With the summer road-trip season approaching, gas prices across the United States are continuing to hit record highs and in California, the price at the pump soared past $6 a gallon for the first time ever, the American Automobile Association said

In California, gas was $6.05 a gallon on average as of Wednesday and prices in the Bay Area were even higher, reaching $6.29 a gallon in San Francisco. When will prices go down?

Definitely not before the end of the summer, said Patrick de Haan, head of petroleum analysis at Gas Buddy.

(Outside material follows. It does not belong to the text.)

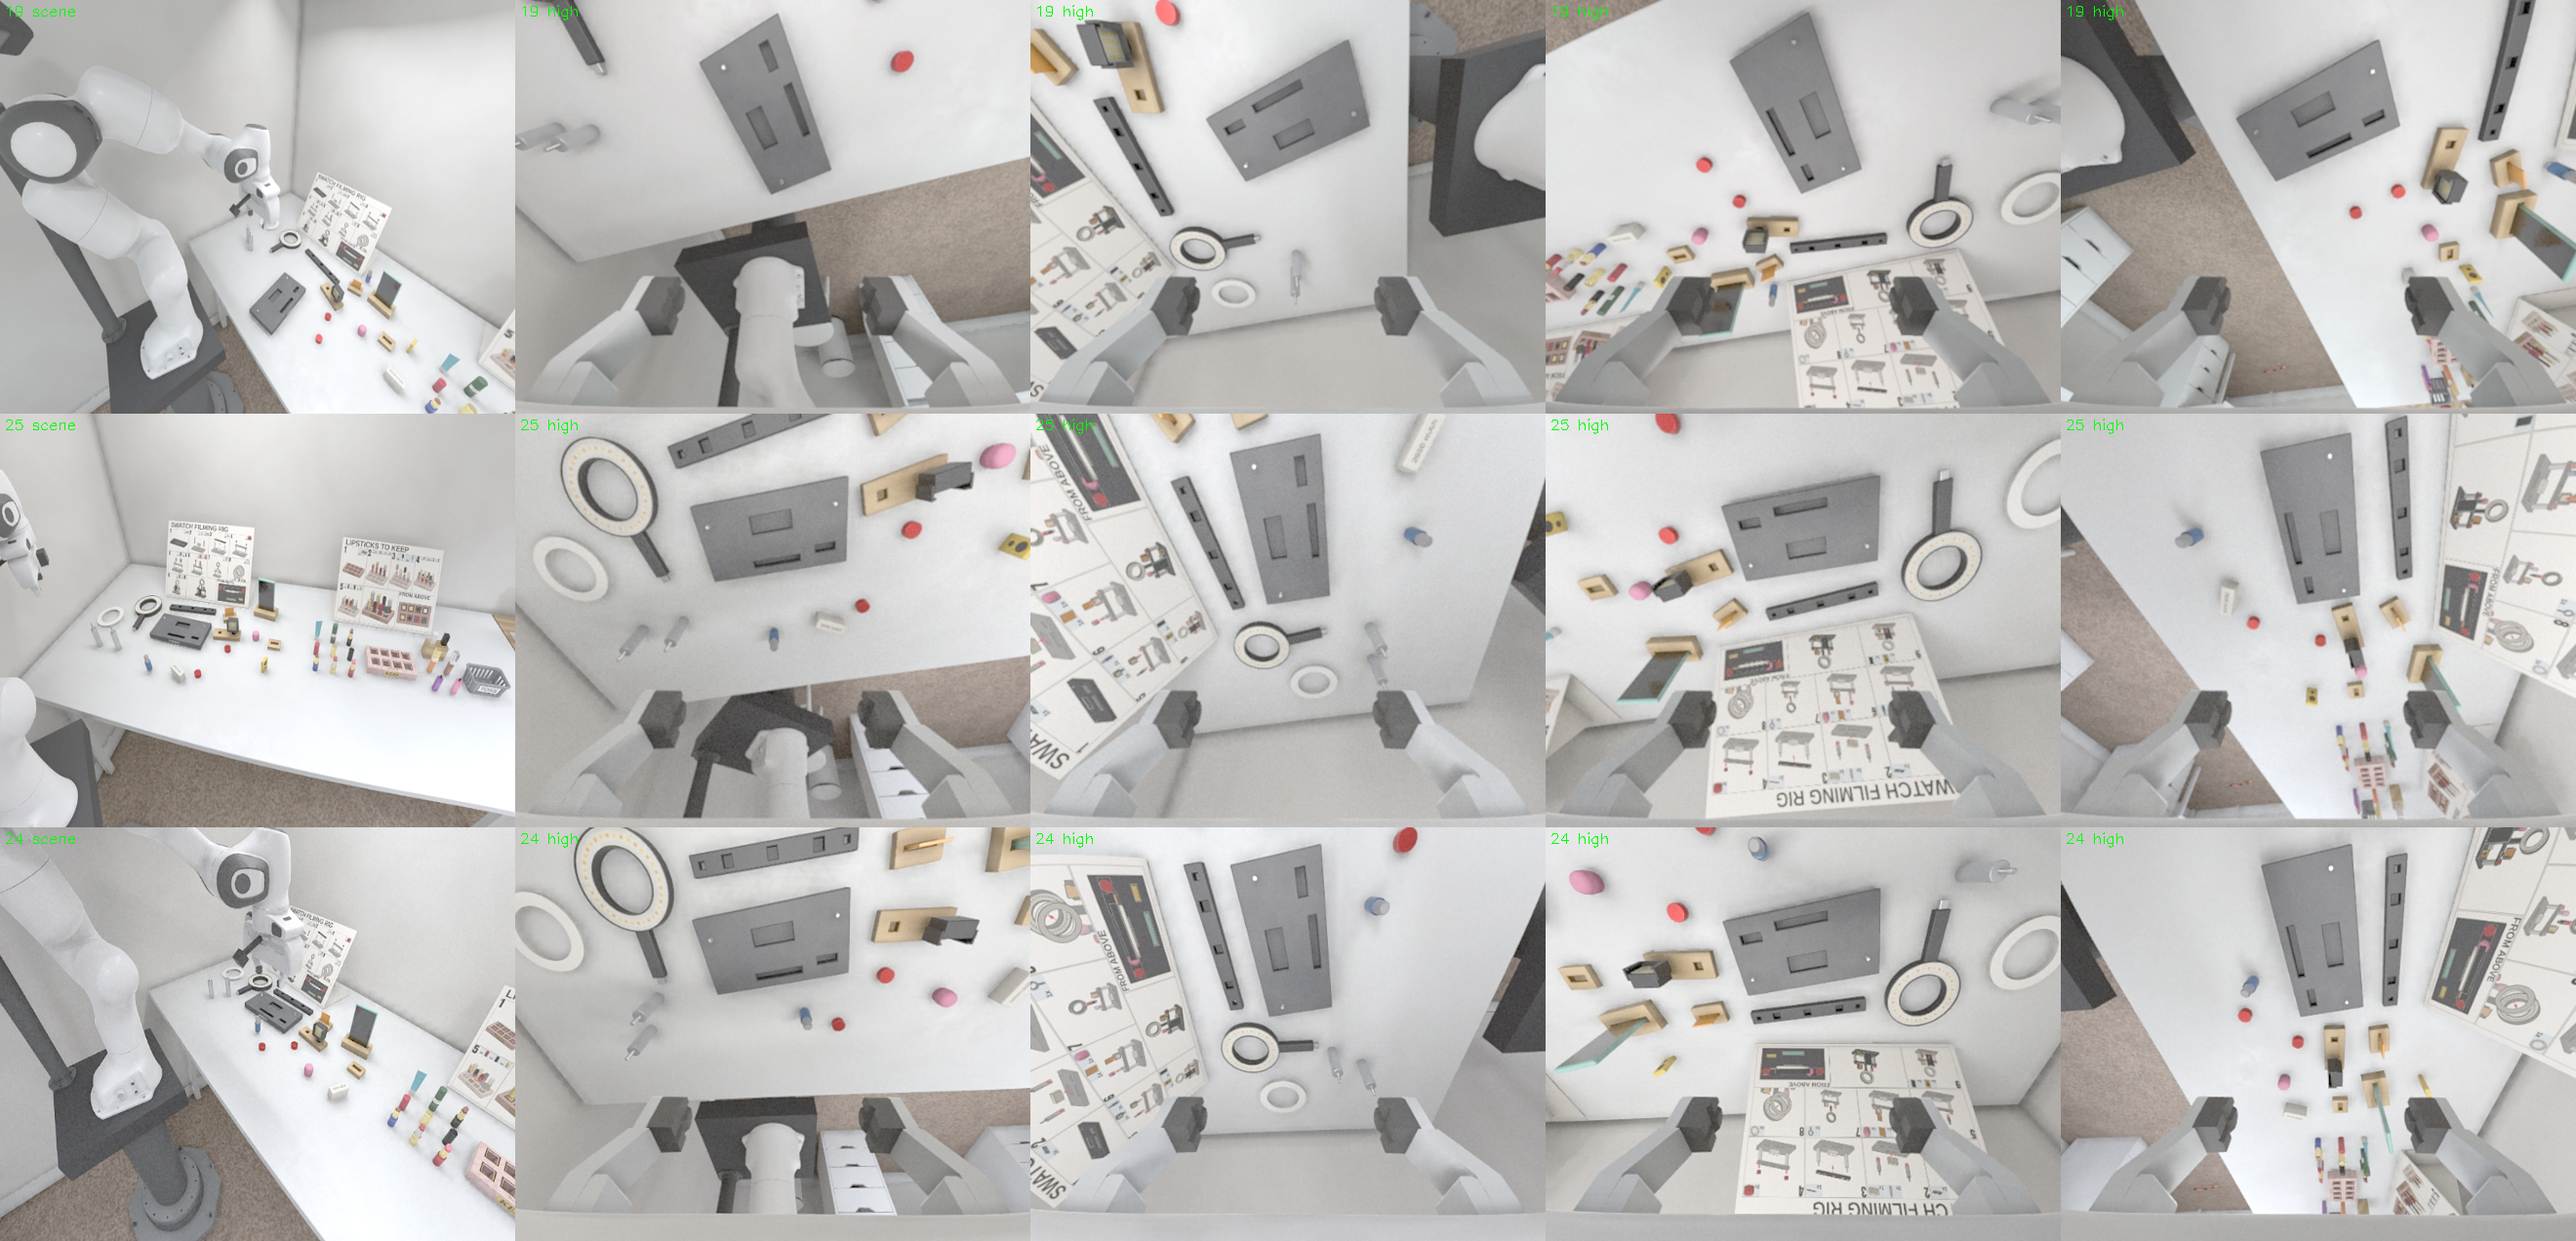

“I really don’t see much that would push prices down over the coming weeks or even months,” de Haan wrote in an email. “I don’t think we’ll see relief until there’s improvement in global supply or a reduction in global demand. Things like a resolution between Ukraine and Russia, or a economic slowdown, all signs are pointing to up, but not so much down. The supply situation won’t improve anytime soon, and with the global economy recovering from the pandemic, I really don’t see demand slowing down much, either.”

Severin Borenstein, an energy economist at UC Berkeley’s Haas School of Business, agreed there’s no indication that a price drop is coming soon, but he did point to one promising forecast.

“The futures market is predicting that oil prices will decline by an amount that would translate to about 50 cents a gallon at the pump by the end of the year,” Borenstein told SFGATE over the phone. “It’s a completely believable prediction, but not certain by any means. The price could drop more than that, or it could go up. I think the one thing people can count on is a lot of volatility.”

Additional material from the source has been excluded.